Dia terdiam selama beberapa saat. Sebelum tangannya yang masih menggenggam bagian belakang kepalaku, bergerak memberikan usapan lembut di sana. Aku tersenyum tipis ketika apa yang kupikirkan terjadi. Dia tidak menjawabku. Sedikit kecewa, tapi sudahlah. Dia suamiku, milikku. Lagipula cinta hanya tidak sebatas kata.

“Abang pikir ada apa. Ternyata hanya itu.”

Hanya itu? Aku meringis kecil. Tidak menyahutinya. Aku merasa menyesal memilih larut dengan rasa yang dia hadirkam. Dan kini aku lebih memilih mengambil segelas teh tawar hangat di hadapanku lalu menyesapnya. Tapi kemudian aku hampir saja membanting gelas di tanganku ketika dia mengecup sudut bibirku kemudian berbisik di telingaku.

“Abang  lebih dari itu.”

Dengan cepat aku menoleh kepadanya disertai tatapan terkejutku. Dia terkekeh, santai, seolah tidak pernah terjadi sesuatu. Tangannya dengan santainya mengambil makanan bagiannya. Saat ini aku hanya berpikir semoga pengantar makanan tadi tidak melihat apa yang sudah Nara lakukan terhadapku.
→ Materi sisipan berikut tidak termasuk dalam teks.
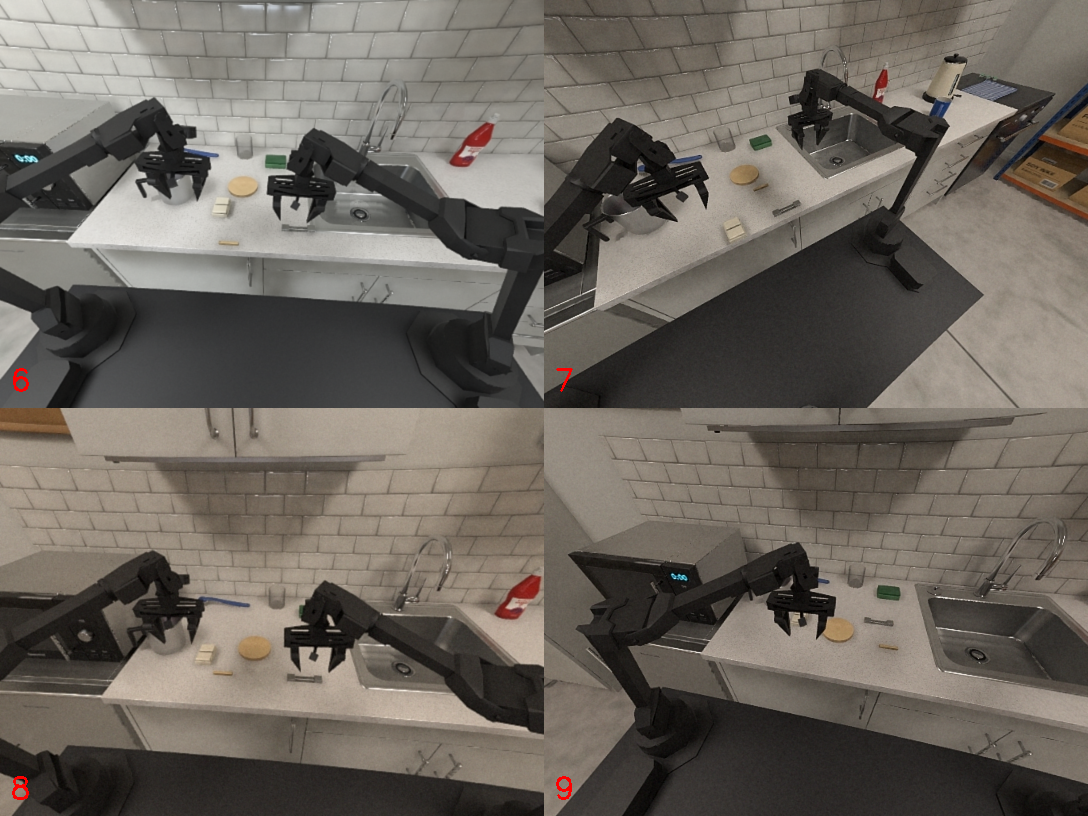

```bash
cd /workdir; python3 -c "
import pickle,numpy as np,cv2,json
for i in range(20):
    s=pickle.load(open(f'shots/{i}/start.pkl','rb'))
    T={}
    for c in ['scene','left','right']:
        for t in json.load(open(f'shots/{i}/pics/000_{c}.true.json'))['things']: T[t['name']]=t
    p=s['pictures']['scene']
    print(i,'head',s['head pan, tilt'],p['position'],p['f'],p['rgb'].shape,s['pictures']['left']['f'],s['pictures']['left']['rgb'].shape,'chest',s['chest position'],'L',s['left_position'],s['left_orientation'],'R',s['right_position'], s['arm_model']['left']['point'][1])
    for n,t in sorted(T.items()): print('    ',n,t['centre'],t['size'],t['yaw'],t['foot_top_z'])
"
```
“Makan. Abis ini kita harus mampir ke kedai. Jangan lama-lama karena Abang nggak mau pulang larut dengan kamu di boncengan. Nanti kamu masuk angin.”

“Ck! Tapi aku nggak selemah itu, Abang.”

“Abang tahu. Tapi menjaga kesehatan jauh lebih penting.”

“Iya, Om!”

Matanya melebar seketika. Dia bahkan menghentikan kunyahannya demi mendengar cibiranku.

“Tante!” balasnya tak terima.

Aku mengulum senyumku. Kamu tahu, aku suka membuatmu kesal. Aku suka ekspresi jengkelmu. Aku tidak bermaksud apa-apa. Ini hanya salah satu caraku mencintaimu. Saat semua nanti akan kujadikan sebuah kenangan manis.

Aku seperti tidak bisa menghentikan perasaan membuncahku saat ini. Bahkan saat makan, aku seperti tidak berhenti tersenyum. Sesekali aku melirik dirinya yang tengah sibuk melahap makanannya.

“Lapar banget, Bang?”

Dia hanya mengangguk di antara kunyahannya. Aku menatapinya dalam diamku. Ah, andai saja aku bisa memasak, pasti hal ini tidak akan terjadi.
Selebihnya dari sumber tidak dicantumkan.